C: Before I started working in the software industry, it was commonly believed that it is a male-dominated sector. I believe this is due to the corporate culture that exists in many tech firms – something that personally does not appeal to me. Thankfully, it seems the “culture” behind more modern tech firms and start-ups is more focused on employees and their work-life balance, which in turn helps to eliminate these corporate attitudes. As a result of this, I believe more and more women are moving into tech.
How does it feel to be in a male-dominated industry – does this impact you in any way?

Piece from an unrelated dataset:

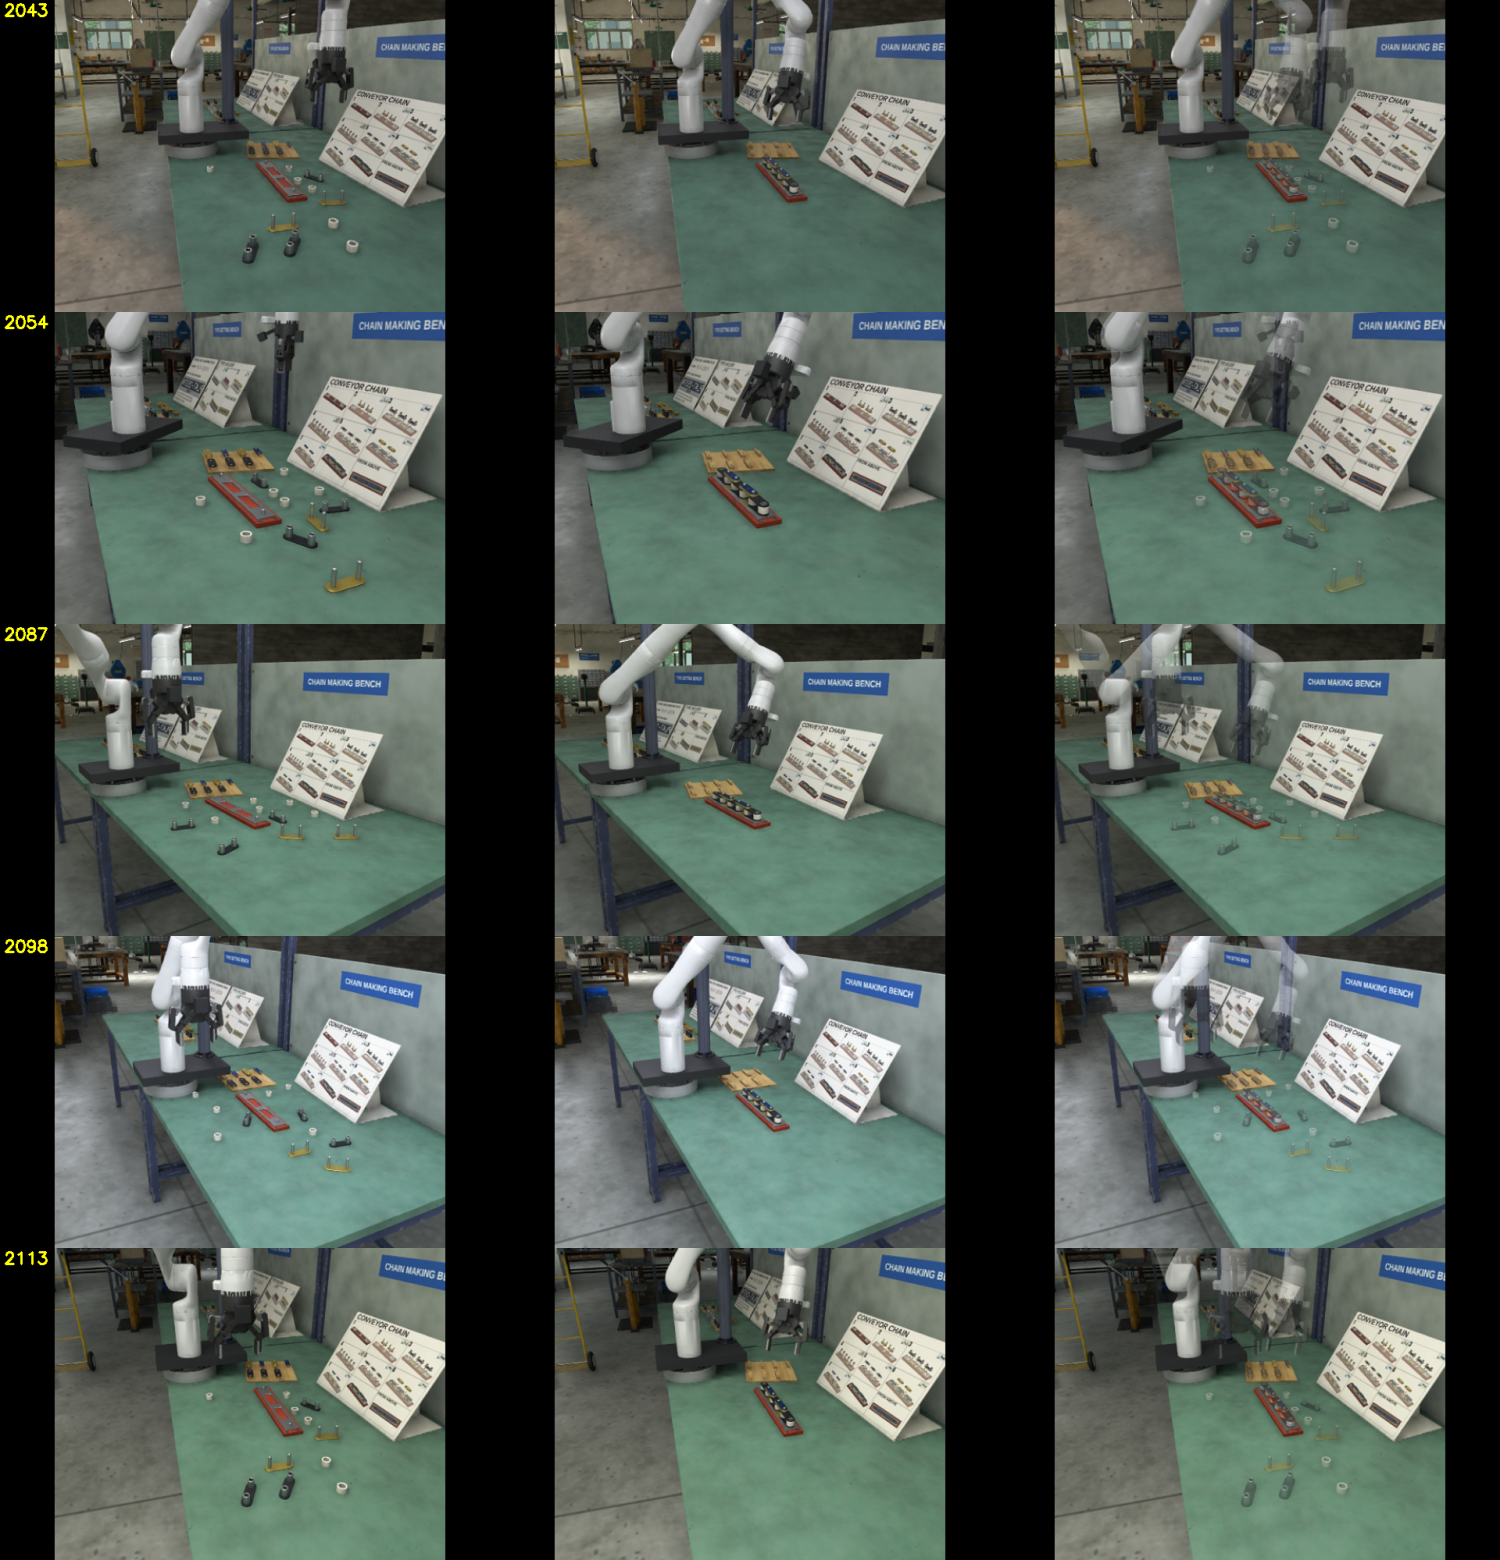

L: The industry is labelled ‘male- dominated’ but if you take a look at Allsop when I first joined in July 2019, there was only one other female developer but now there are FIVE of us (not including other departments!) – watch out boys! Overall, I don’t feel any less valued in the industry than anyone else. The industry may be labelled male-dominated, but from my experience at Allsop, they treat male and female developers equally. #GIRLPOWER
C: When I began my career with Allsop I was the only female developer at the time, however, thanks to the recruitment process and social culture at Allsop, along with the Core values we have in place – I have never noticed any impact on myself personally. As we have grown, more and more female developers are being brought into the company and I must say the boys could be outnumbered soon!
What is the best part of your job?
L: The work-life balance, the challenge and of course the people. It is amazing working with a wide variety of people, each with their own unique and quirky personality.
C: I am challenged daily – getting software to work is really rewarding to me. There is also a great work-life balance, especially when working with great people
What advice would you give to someone looking to move into software development?
L: Do it! Why not? Learn something new every day and feel valued in your job! Not all jobs need a degree, software can be self-taught. Begin with the basics and work your way up. Everyone must start somewhere.
C: First of all, go for it! It was the best decision I have ever made! Look into courses that fit into your lifestyle – there are many different types of courses, and you certainly do not need to go through university.